Our recent webinar, “Making the Business Case for Food Waste Prevention,” now available on demand, lays out the triple-bottom-line argument for implementing a food waste prevention system. It frames the business case in addressing the key stakeholder groups most likely to be involved in making the decision: the culinary, finance, operations and sustainability teams.

Watch the 45-minute webinar here and keep reading for some key takeaways.

The problem statement

The problem statement in a business case outlines the reason the organization should care about the issue, and in the case of food waste the problem statement is that the typical kitchen is wasting between 4% and 10% of the food it purchases.

To put that in round numbers: a kitchen with a $1 million USD in annual food purchases is wasting $40k to $100k of that food (and that doesn’t even factor in plate waste).
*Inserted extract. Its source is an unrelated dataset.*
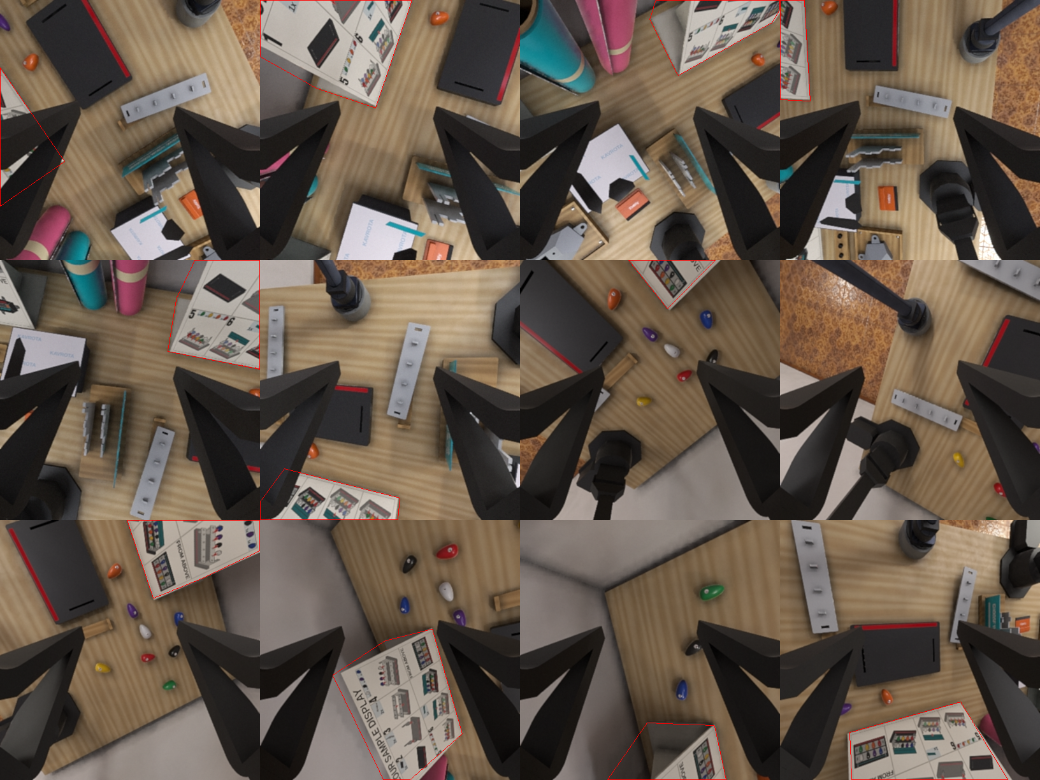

Add the cost of labor wasted preparing that food and the costs nearly double.

There is a cost to brand equity as well. Consumers are more aware than ever of the environmental cost of food waste and the fact that one-third of the world’s food production is wasted while 800 million people go hungry. Recent research shows that 61% of consumers say they expect food companies to address food waste.

The preferred solution

After laying out the problem statement, the business case needs to make the argument for a solution to that problem, with research backing up the decision. In the case of food waste, the preferred solution is prevention.

And we’re not just saying that because prevention is where Leanpath focuses. Stopping food waste from being created to begin with, sometimes referred to as "source reduction," is recognized as the top priority by the U.S. EPA, WRAP in the UK and others. 

But how do you actually prevent food waste? Again, there is guidance, outlined below, from the UN-affiliated group Champion’s 12.3: organizations set a target to reduce food waste, measure their waste to understand what is being wasted and why, and act on insights from that data to keep food waste from reoccurring.

Target, measure, act (2)


With the argument made for the need to focus on food waste, and the preferred solution of prevention outlined, now the business case lays out the expected return on investment. Since food waste carries financial, environmental and social costs, preventing it delivers triple-bottom-line benefits.

From a financial point of view, food waste prevention with Leanpath delivers a 50% average reduction in food waste, which translates into a 2-6% reduction in food purchases. (When you stop wasting food, you can stop buying that food that you know is only going to go to waste.)

When a foodservice organization prevents food waste it is leveraging the most effective tool it has to reduce greenhouse gas emissions, according to Project Drawdown. And when a kitchen prevents food waste, it leaves food in the food system for those who need it. Because as the UN points out, the world produces enough food to feed everybody, we just waste too much of it.

For more detail on all this, plus a review of the 6 common objections you’ll run into and how to address them, check out the full webinar.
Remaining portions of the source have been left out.